Minggu, 12 Oktober 2008

Ketika Cinta Kadaluarsa


Percayakah kamu segala sesuatu yang bertebaran di atas dunia ini punya batas kadarluarsa. Entah itu benda-benda seperti susu kaleng, roti hingga rasa cinta. Orang lain boleh tidak sepakat dengan pendapat saya, tetapi itulah pemandangan yang saya saksikan selama dua puluh tiga tahun hidup di bumi.

Hampir seperempat abad ibu dan ayah saya hidup bersama. Tentulah asal muasal kebersamaan itu adalah cinta. Tetapi seiring berjalannya roda kehidupan, saya melihat cinta yang terjalin diantara mereka mulai pudar, hilang untuk kemudian bertransformasi menjadi rasa sayang dan saling membutuhkan.
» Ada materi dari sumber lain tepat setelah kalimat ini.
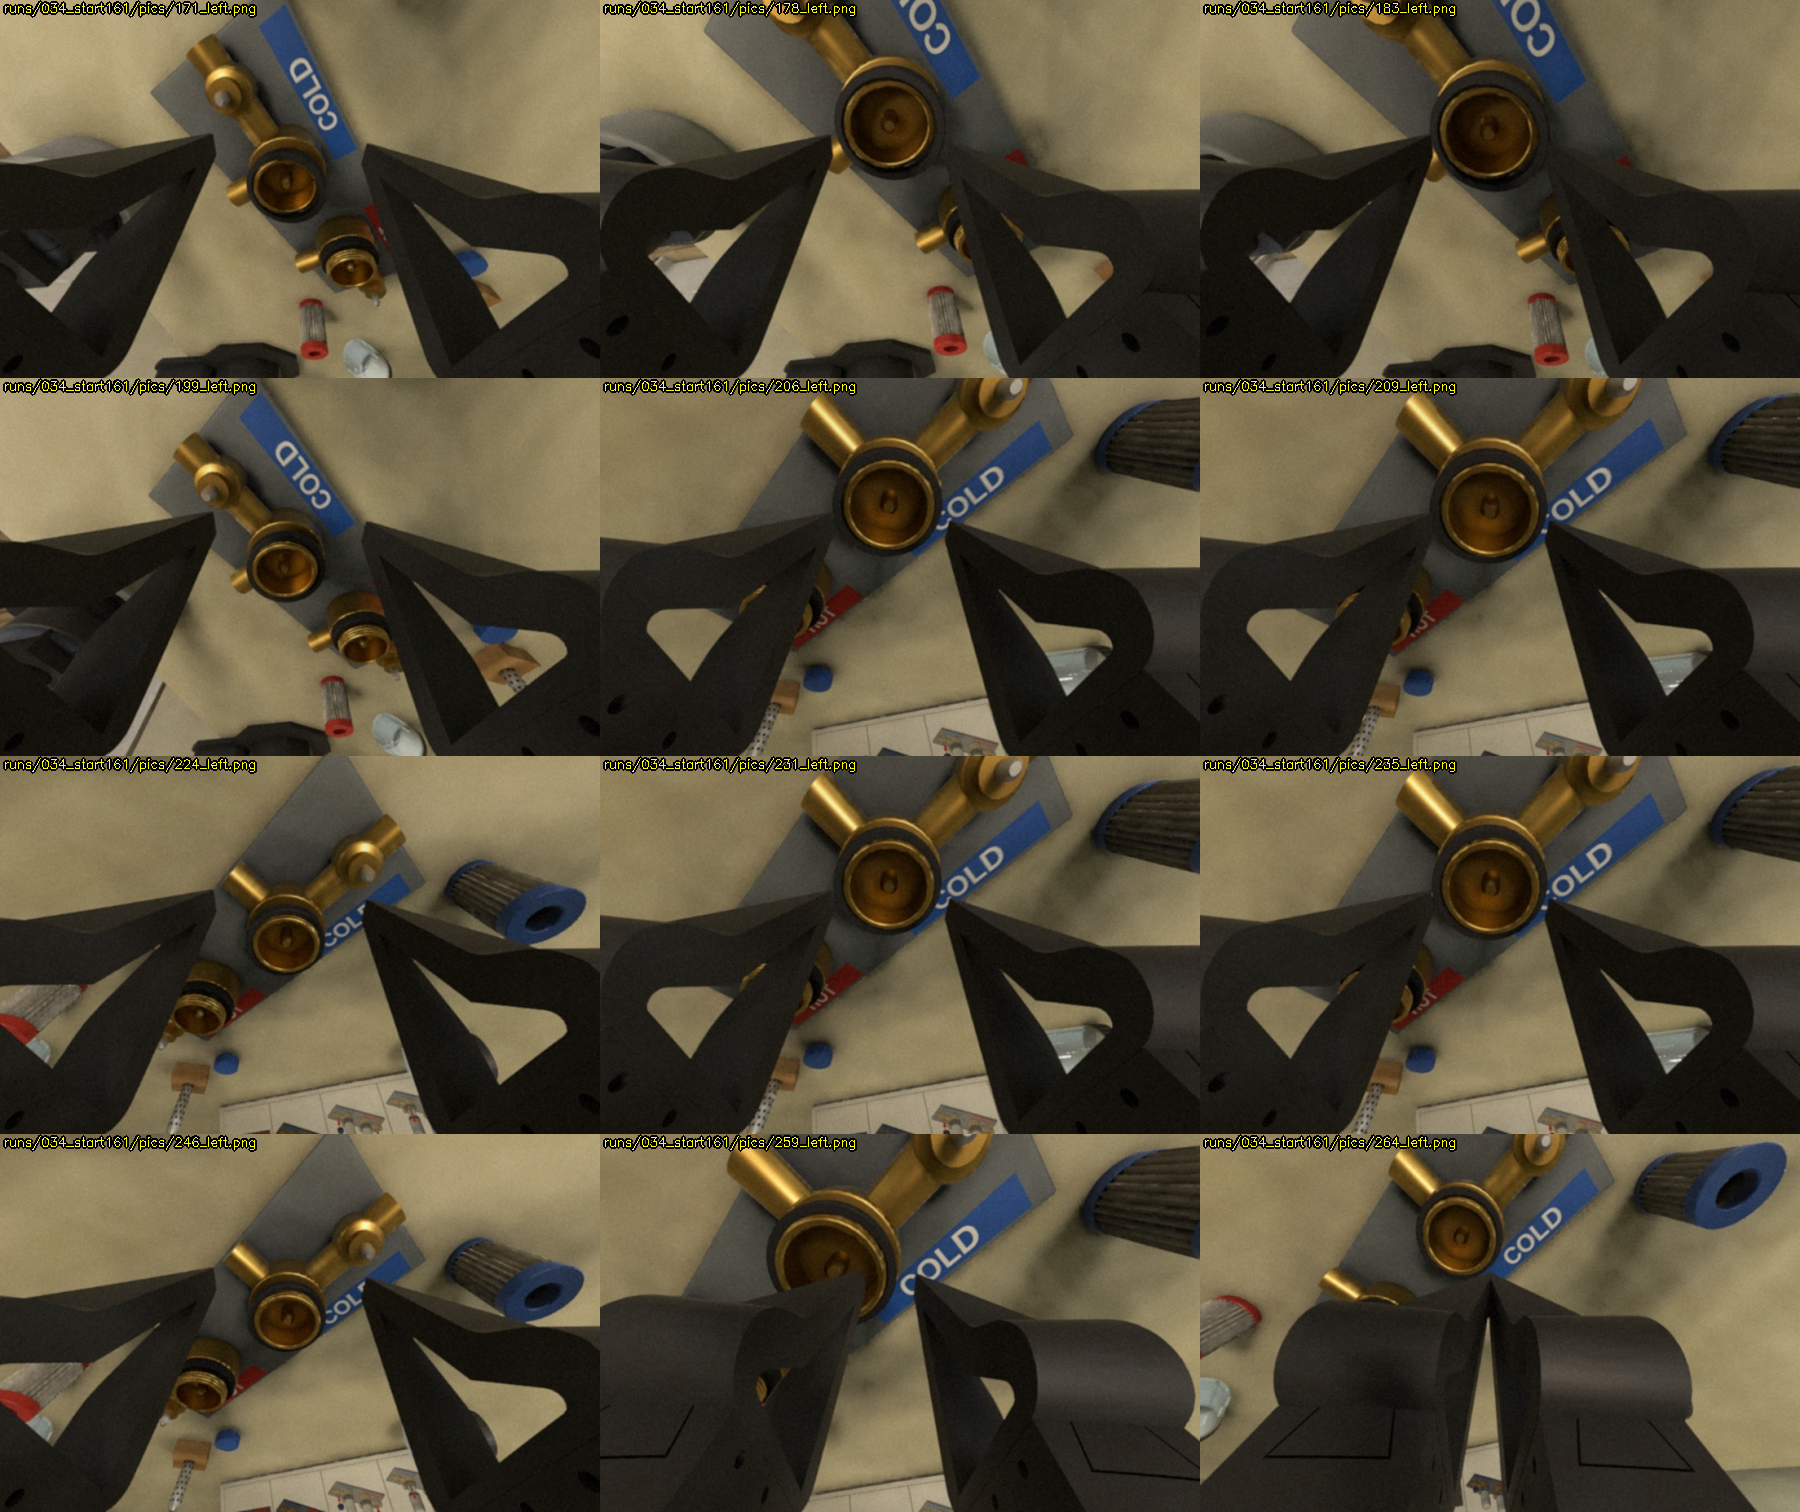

Saya dan pacar saya memutuskan untuk berpisah pekan lalu. Ini perpisahan yang kesekian bagi kami setelah puluhan kali putus nyambung selama dua tahun. Tak seperti yang dulu-dulu saya tidak merasa sakit pada perpisahan kali ini.

Mungkin ada rasa kesal yang menyelimuti, tapi saya rasa itu lumrah. Kami pernah berjalan bersama selama 720 hari dan sudah semestinya ada perasaan hampa yang bergelayut ketika kebersamaan itu harus diakhiri.

Saya tidak membenci dia. Saya tahu dia sudah cukup berusaha menjadi yang terbaik. Entah itu dengan mengantar keluarga saya pulang pergi Jakarta-Bandung, mengajak adik-adik saya bermain ke Time Zone atau mengantarkan saya ke rumah sakit tengah malam.

Manusiawi jika selama perjalanan kami ada kerikil-kerikil yang melukai. Toh kami memang dua mahluk yang lahir dari agama dan budaya yang berbeda. Mungkin ada nilai-nilai yang dianggap salah oleh saya, tetapi benar menurut pacar saya sehingga mau tak mau terjadilah perselisihan.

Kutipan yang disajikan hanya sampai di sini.